My meds are running out my blood pressure is rising, my mind is grasping at straws! MyGODi’mgonnadieinthisplace! I feel the weight of solitude squeezing my heart. I grab my Beagle Bailey, one suitcase, some papers and flee. Not for the first time in my life, for my life. 

Flight seems to be a pattern. From an abusive mother, to a string of abusive lovers, and again from an emotionally abandoned father.  Seems I am always running away from something, rather than toward something. Why is it always an act of desperation rather then a deliberate well planned process? Skills I guess I still haven’t learned.

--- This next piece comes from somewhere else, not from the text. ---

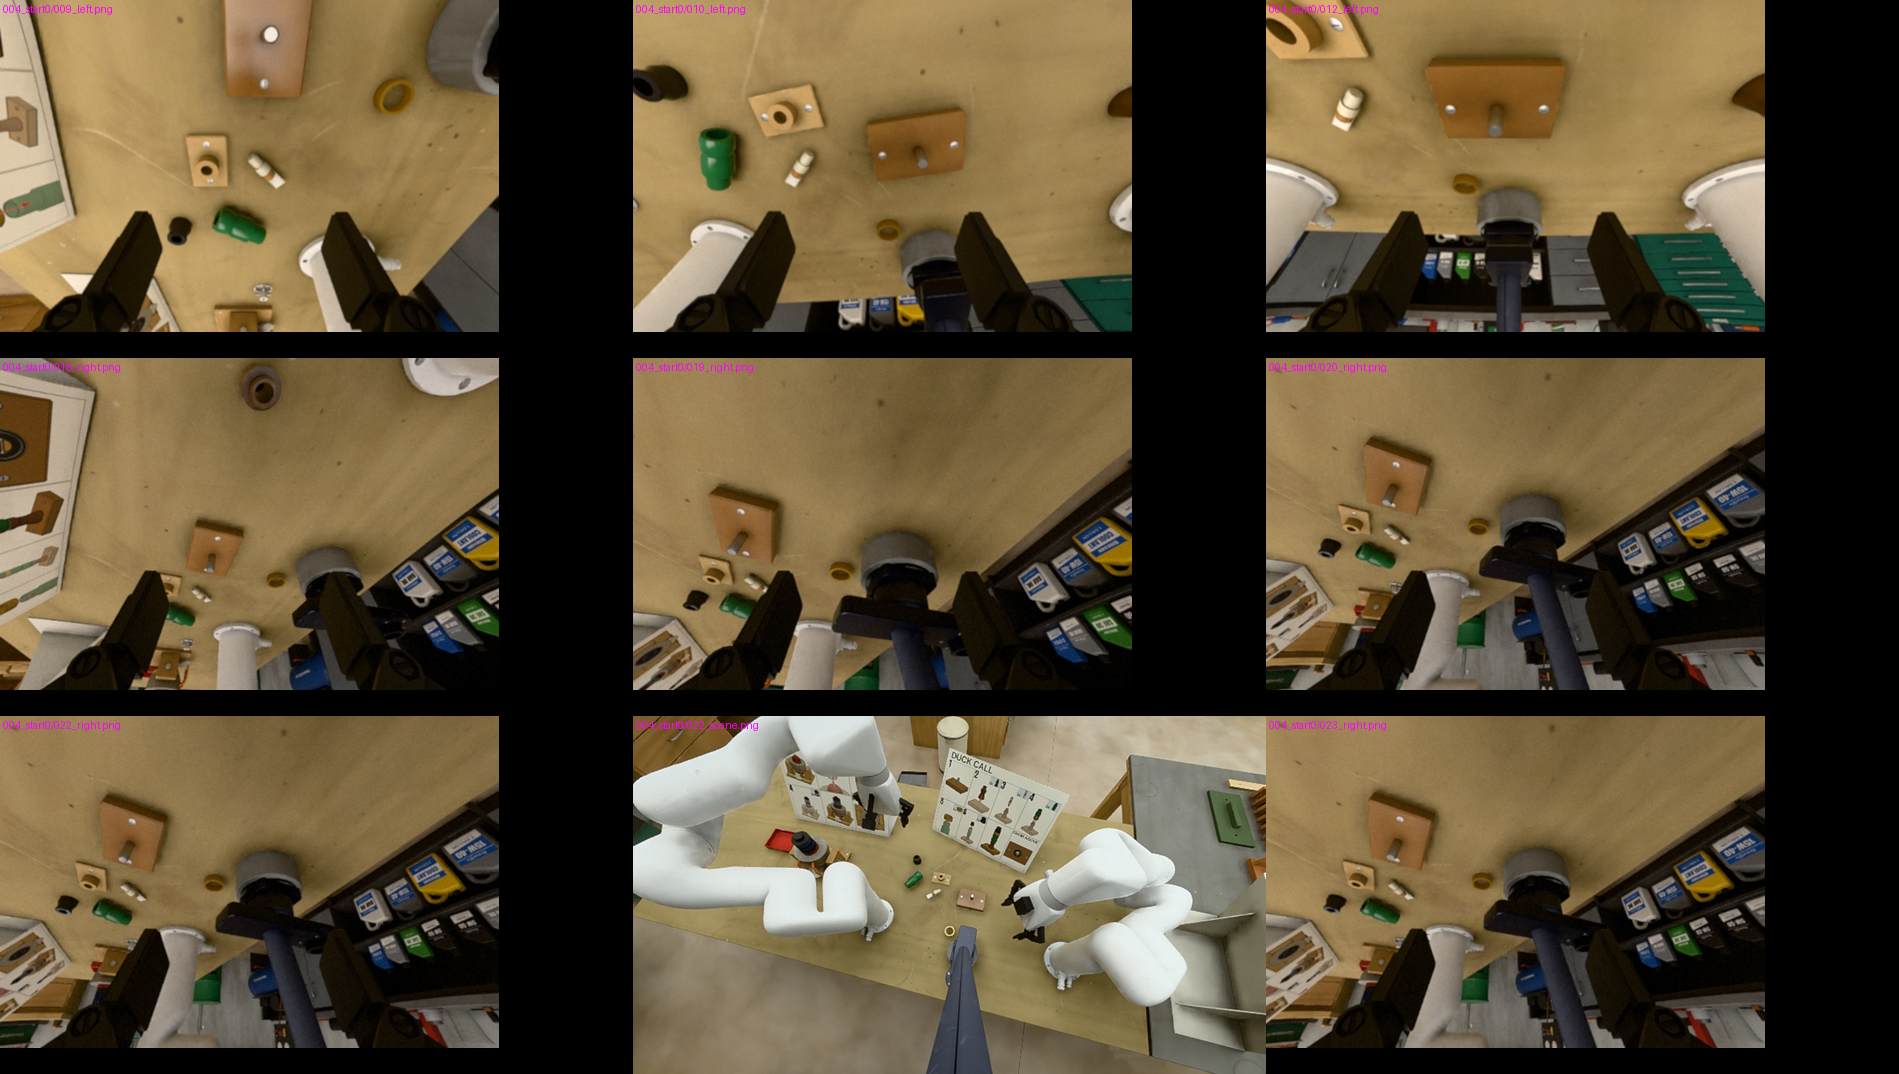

I leave much more than a gun behind. Choices I will regret I made. It doesn’t matter that consciously I didn’t know I wouldn’t be back. Guilt does not allow for reason. I simply fled to save my life.

I think about the dome a lot, like a place I lived many lives ago. When Katrina hit, I wondered if there was anything left of my abandoned memories and could my cats still be alive, if they had survived somehow before the storm. I already knew my bird was dead, living only a couple weeks after I left. I picture red and green feathers and Aubrey’s yellow roses floating among the corpses I saw on CNN. This is my memory of Louisiana. No longer purple beads and powdered white beignets. Louisiana lives in my mind now as a sweaty taste of a hell I climbed into and somehow crawled out of.

Now I know why I left the gun behind.

I was drowning long before the rain came.